Совершенно случайно мне удалось выяснить, где он живет. Я подозревал, что в элегантном кондоминиуме на противоположном берегу реки. Но тут на первом этаже Башни А мне попалась на глаза стеклянная дверь, ведущая наружу, а напротив, на другой стороне улицы, находился вход в вестибюль следующего здания. Туда вошел Томас Стоун, и швейцар приветствовал его. Через несколько минут Стоун вышел, уже без белого халата и с черно-желтой коробкой в руках – проектором слайдов. Направлялся он на конференцию по трансплантологии. Я подождал полчаса, подошел к швейцару и сунул ему под нос свой бейджик:

– Меня зовут Мэрион Стоун. Доктор Стоун забыл кое-какие слайды, которые собирался показать, и послал меня за ними.

Он чуть не поднял меня на смех. Потом наклонил голову, присмотрелся…

– Вы ему родственник?

– Я – его сын.

– А ведь так и есть! – Он заглянул мне в глаза, словно в них и крылось сходство, и заулыбался. Наличие сына каким-то образом сближало Томаса Стоуна с обычными людьми, стирало некую грань. – Так оно и есть! – повторил швейцар и в восторге хлопнул себя по ляжкам. – А нам-то за все это время ни словечка.

– Он до этого года и сам ничего не знал, – подмигнул я.

– Иосиф и Мария! Иди ты!

Я улыбнулся и посмотрел на часы.

– Знаешь, где его квартира? – спросил швейцар.

– Четвертый этаж?

– Четвертый.
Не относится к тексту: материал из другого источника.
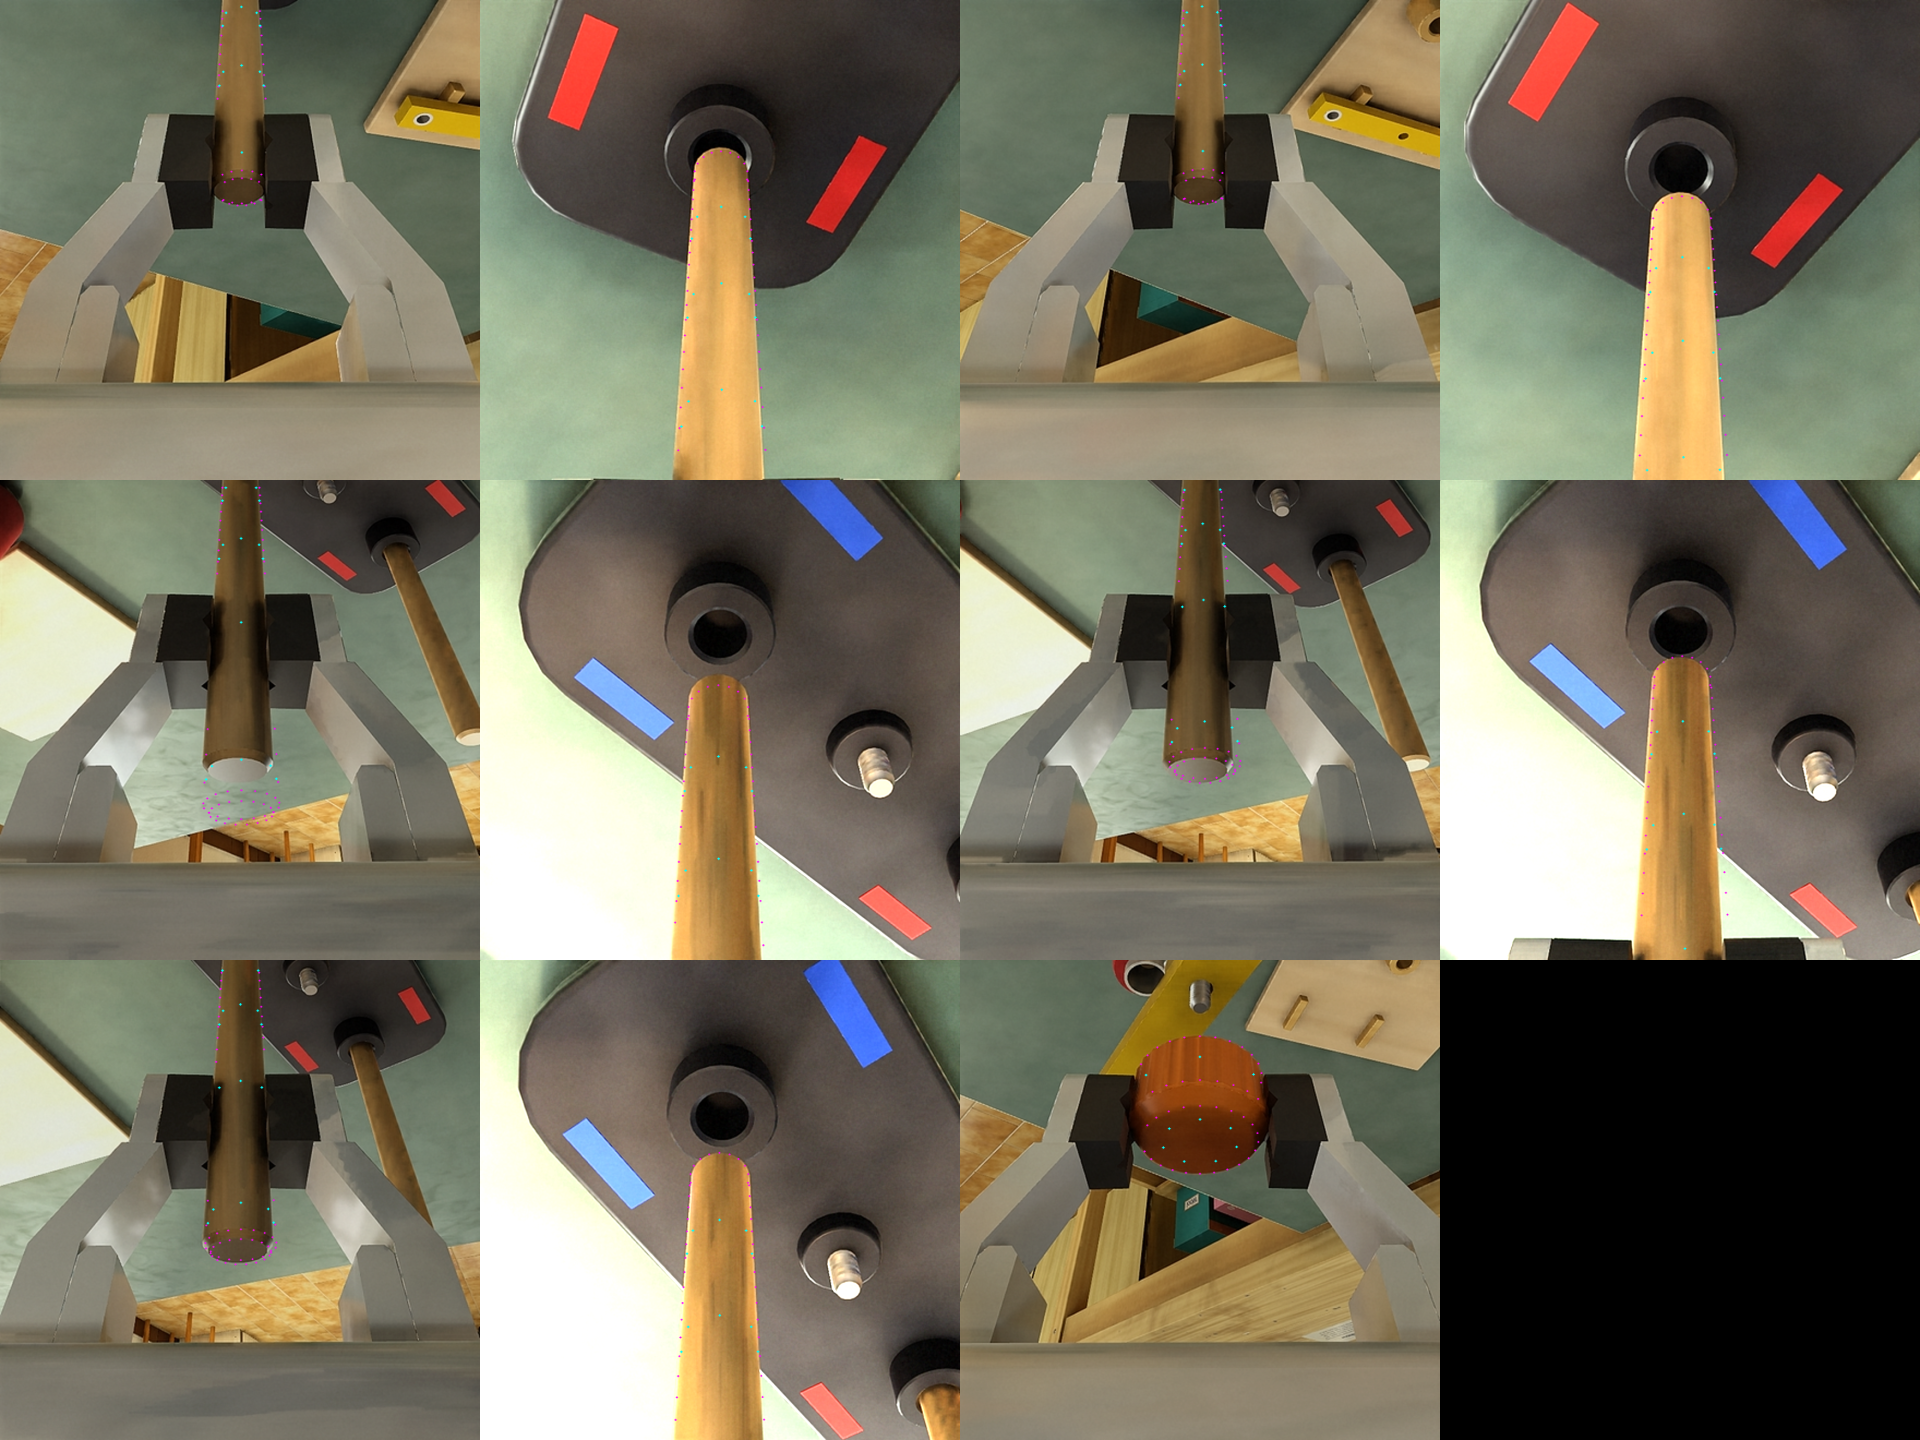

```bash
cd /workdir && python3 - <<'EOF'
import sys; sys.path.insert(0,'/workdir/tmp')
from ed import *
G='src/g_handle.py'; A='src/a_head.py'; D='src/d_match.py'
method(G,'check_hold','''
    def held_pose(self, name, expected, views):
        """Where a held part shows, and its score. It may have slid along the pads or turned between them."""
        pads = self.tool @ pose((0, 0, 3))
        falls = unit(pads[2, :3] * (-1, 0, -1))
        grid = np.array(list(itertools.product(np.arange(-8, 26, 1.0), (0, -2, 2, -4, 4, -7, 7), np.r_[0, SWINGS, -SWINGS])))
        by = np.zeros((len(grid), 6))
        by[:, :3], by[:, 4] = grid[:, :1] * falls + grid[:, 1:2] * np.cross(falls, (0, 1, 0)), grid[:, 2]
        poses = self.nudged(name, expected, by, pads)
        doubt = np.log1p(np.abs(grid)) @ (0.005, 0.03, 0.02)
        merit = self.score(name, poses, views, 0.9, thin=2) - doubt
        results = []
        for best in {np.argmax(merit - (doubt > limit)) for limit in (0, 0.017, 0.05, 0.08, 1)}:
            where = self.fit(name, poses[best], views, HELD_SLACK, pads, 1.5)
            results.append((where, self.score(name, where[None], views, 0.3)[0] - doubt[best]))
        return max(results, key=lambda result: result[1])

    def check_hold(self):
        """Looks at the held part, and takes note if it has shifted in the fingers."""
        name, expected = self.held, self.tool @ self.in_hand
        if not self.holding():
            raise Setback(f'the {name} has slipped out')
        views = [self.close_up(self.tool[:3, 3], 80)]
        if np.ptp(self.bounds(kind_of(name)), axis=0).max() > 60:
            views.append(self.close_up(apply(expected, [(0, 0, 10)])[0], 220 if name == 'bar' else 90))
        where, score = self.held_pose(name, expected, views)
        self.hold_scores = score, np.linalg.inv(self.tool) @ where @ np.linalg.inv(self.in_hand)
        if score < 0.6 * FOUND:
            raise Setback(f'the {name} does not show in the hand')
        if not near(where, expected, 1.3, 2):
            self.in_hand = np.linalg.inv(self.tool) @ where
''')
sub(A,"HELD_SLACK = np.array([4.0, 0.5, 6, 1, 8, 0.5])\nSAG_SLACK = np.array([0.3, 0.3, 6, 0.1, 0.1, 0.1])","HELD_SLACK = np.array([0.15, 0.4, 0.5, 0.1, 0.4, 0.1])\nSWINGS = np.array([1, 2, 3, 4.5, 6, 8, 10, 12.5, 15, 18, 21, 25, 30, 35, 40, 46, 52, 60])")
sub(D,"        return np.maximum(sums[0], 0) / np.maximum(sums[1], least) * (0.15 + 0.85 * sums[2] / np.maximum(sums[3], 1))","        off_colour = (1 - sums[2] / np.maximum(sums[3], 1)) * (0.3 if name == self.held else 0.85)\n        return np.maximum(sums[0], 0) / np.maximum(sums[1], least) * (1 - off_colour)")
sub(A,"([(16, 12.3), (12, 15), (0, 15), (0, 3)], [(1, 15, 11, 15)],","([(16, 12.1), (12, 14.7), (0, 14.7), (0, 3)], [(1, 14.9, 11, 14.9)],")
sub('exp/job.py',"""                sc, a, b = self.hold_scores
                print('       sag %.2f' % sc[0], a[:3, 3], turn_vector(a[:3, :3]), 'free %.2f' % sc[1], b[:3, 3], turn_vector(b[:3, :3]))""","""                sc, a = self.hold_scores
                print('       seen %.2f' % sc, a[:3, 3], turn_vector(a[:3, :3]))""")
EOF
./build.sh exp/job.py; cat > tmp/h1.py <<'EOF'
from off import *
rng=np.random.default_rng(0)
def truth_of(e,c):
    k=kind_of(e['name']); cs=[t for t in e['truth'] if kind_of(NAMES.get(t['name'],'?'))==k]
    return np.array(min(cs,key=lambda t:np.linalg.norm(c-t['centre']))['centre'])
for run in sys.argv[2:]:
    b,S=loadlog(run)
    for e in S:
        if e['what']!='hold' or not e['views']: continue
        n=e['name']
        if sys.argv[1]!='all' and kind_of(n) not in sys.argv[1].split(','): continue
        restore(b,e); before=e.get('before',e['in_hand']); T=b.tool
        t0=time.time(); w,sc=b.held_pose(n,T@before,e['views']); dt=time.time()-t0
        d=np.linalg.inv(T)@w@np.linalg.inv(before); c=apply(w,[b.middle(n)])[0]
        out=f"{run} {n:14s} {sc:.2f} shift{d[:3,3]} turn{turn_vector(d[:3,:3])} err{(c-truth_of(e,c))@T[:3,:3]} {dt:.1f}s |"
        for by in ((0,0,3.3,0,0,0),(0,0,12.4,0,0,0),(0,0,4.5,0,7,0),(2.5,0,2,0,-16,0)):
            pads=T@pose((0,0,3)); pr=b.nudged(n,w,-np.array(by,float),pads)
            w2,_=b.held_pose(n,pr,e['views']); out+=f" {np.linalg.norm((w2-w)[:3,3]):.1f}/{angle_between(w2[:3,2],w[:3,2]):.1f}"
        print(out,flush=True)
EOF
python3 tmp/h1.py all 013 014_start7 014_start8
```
Четыре-ноль-девять.

В помещение я проник с помощью перочинного ножа и кое-каких хирургических манипуляций, которым Би-Си Ганди с готовностью обучал всякого.

В квартире была одна спальня.

В гостиной-столовой не имелось ничего, что подтвердило бы ее статус. Большой рабочий стол вроде рабочего места чертежника и два стола по бокам образовывали в плане букву «П». На боковых столах аккуратными стопками лежали бумаги. Три стены занимали полки, забитые книгами и бумагами. Они были задуманы не для того, чтобы радовать глаз, а чтоб было удобно.

Кофейник на кухне зарос пылью. Плитой, похоже, никогда не пользовались. На тостере закаменели крошки. В холодильнике я увидел пакет апельсинового сока, брусок масла и полбуханки хлеба.

В спальне было темно, шторы задернуты. Ни книг, ни бумаг. Только армейская койка с тщательно свернутым в ногах одеялом, словно хозяин собирался расположиться бивуаком на одну ночь.

Над электрическим камином – фото в рамке. Техника двадцатых годов (аэрограф?) придала коже матери и сына необычайную белизну. Поза традиционная – мадонна с младенцем, мальчику года три, он приник к груди женщины – по всей видимости, моей бабушки. О ее существовании я, признаться, совершенно забыл.

На камине стеклянный цилиндр с темной жидкостью. Осмотр показал, что в ней плавает человеческий палец.

А ведь я явился, чтобы… причинить ущерб.

Фото заставило меня изменить намерения.

Я открыл все дверцы кухонных шкафов, распахнул дверцу плиты, холодильник. Откупорил пакет с соком. Отворил дверцы шкафчиков в ванной. Снял колпачки с зубной пасты, шампуня, кондиционера и аккуратно поставил их в ряд. Открыл все, у чего имелись крышки. Распахнул гардероб, дверцы книжных полок, растворил окна.

В центре стола я положил закладку, заполненную сестрой Мэри Джозеф Прейз.

19 сентября 1954 года.

Второе издание. Бандероль прибыла на мое имя. Но я уверена, что издатель имел в виду тебя. Поздравляю. Прилагаю мое письмо к тебе. Прочти немедленно.

СМДП.

Я был уверен: письмо, о котором упоминала мама, у него. Я спросил себя: ну вот, ты в его квартире, и где письмо? О чем в нем говорится? Устроить обыск? Нет, все испорчу.

Я выловил из формалина палец и положил на стол рядом с закладкой. Оценил картину и передумал. Уложил палец обратно в банку и забрал с собой.

Уходя, входную дверь я оставил открытой.